The new Perspective Tools in Photoshop really give you powerful ways of creating continuing backgrounds, which are especially useful for replacement backgrounds for video. Somewhat related to the perspective tool, the new 'Warp' Tool will allow you to warp pictures and designs onto curved and abnormal surfaces, which can be a great way to apply tattoos to flesh or logos to cars.

Finally, you can now use custom pixel shapes so that you can edit in wide screen and other pixel shifted formats as they will appear in the final films without guessing about 'squeeze' issues. (For a more thorough review of Photoshop CS2, be sure and check out our stand-alone review of it in this issue by clicking here.)

Illustrator CS2
A new control pallette has been added to Illustrator which really makes working the program much easier, as it displays most of the options for any tool you are using without requiring you to rummage through a bunch of nested menus.
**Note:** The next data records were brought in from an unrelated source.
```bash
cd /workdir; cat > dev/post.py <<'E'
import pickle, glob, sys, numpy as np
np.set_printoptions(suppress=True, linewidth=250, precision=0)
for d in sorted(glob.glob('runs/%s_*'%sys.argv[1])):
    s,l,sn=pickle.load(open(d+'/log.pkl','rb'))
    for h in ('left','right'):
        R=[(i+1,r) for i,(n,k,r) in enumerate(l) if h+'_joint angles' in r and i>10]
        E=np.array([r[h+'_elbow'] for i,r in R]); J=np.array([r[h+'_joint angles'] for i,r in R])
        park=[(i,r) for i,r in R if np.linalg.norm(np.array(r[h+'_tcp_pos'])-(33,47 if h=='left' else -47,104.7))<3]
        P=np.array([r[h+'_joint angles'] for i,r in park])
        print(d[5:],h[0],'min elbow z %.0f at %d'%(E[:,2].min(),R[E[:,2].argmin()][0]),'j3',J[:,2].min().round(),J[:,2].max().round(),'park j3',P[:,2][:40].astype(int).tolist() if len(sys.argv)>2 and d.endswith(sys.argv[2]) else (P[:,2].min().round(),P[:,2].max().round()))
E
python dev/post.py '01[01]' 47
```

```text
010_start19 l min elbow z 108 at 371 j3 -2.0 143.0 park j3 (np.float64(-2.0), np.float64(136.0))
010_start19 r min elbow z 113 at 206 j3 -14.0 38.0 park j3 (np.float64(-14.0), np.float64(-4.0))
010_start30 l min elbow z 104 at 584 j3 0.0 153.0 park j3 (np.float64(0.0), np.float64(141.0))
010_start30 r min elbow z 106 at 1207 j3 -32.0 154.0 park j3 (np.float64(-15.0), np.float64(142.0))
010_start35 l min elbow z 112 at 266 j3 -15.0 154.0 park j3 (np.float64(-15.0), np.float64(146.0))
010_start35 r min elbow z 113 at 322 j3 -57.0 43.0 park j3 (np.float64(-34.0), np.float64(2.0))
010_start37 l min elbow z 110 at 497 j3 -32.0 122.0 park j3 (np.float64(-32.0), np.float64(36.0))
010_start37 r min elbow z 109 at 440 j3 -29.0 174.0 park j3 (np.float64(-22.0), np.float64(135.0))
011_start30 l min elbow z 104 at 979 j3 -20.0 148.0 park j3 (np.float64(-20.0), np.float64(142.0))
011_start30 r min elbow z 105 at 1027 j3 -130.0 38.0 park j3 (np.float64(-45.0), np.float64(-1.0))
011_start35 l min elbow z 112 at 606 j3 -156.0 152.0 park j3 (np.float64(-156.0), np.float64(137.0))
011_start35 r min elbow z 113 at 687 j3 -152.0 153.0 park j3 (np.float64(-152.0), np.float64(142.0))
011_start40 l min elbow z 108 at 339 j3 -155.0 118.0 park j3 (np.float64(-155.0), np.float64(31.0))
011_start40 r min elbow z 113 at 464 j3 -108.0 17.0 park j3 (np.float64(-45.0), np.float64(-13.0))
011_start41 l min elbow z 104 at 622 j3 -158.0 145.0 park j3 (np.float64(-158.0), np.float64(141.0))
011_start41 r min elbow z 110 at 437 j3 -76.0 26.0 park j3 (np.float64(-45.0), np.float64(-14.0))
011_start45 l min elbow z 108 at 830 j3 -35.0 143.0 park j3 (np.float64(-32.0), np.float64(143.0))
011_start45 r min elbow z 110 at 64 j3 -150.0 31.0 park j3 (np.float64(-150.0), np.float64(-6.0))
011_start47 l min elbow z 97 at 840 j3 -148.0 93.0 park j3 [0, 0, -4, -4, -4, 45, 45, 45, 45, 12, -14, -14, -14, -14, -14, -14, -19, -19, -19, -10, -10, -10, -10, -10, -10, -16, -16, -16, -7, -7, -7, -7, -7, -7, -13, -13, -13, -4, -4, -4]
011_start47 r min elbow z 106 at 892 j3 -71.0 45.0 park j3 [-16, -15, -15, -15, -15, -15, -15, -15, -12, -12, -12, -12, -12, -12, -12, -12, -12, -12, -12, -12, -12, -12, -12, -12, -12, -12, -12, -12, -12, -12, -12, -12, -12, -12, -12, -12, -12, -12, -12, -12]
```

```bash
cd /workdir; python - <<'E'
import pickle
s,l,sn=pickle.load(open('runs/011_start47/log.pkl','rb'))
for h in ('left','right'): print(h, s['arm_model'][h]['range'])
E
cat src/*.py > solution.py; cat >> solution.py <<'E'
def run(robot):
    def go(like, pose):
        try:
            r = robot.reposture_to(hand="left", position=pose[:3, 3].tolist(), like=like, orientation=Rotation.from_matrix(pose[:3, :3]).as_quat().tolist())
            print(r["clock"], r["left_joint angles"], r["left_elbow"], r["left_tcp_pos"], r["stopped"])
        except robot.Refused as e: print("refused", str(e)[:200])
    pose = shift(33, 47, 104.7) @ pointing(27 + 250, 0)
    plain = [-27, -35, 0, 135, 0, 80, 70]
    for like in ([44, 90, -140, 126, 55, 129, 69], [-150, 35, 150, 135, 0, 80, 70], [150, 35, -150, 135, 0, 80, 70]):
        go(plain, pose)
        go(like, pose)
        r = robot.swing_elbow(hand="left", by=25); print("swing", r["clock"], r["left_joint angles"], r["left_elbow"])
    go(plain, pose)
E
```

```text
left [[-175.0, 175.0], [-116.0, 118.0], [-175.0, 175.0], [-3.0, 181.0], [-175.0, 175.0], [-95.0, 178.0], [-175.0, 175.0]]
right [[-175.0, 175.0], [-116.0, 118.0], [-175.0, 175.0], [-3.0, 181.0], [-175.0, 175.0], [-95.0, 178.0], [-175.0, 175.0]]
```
LivePaint allows you to 'paint' within Illustrator, changing line weights and fills on the fly, yet the program maps out all the vector nodes as you do so, to give you complete control of touching it up after the fact. This can be a great way to create original animations that can then be exported into your films or into Flash animations. As mentioned before, LiveTrace is a very cool way to create custom animations by allowing Illustrator to vector-trace your rasterized video images and then having them be batch-applied to your footage. (For a more complete review of Illustrator CS2, be sure and check out our upcoming Illustrator review in the May 15th issue.)

Bridge
This allows you to keep track of all your video, audio, and still images. You can apply XML meta-data which allows you to Boolean search through your clips and will also allow you to preview and rate clips in the Bridge area. You can also activate batch processes from other programs, like Illustrator, using the Bridge.

Performance
The only small performance issue I have is that, despite the fact that After Effects' Dynamic Link is a great improvement, it's still very dependent on processor and RAM power. As such, even if you render it in Premiere Pro, you tend to notice some jumpiness until you do a final render and export. This can be remedied with enough CPU speed and RAM, but it would still be something nice to see polished in APSP 1.5 or 2. (Even with this caveat, After Effects 7 Professional and it's Dynamic Link are nowhere near the CPU, memory, or video card hog that FCP Studio's Motion 2 is!)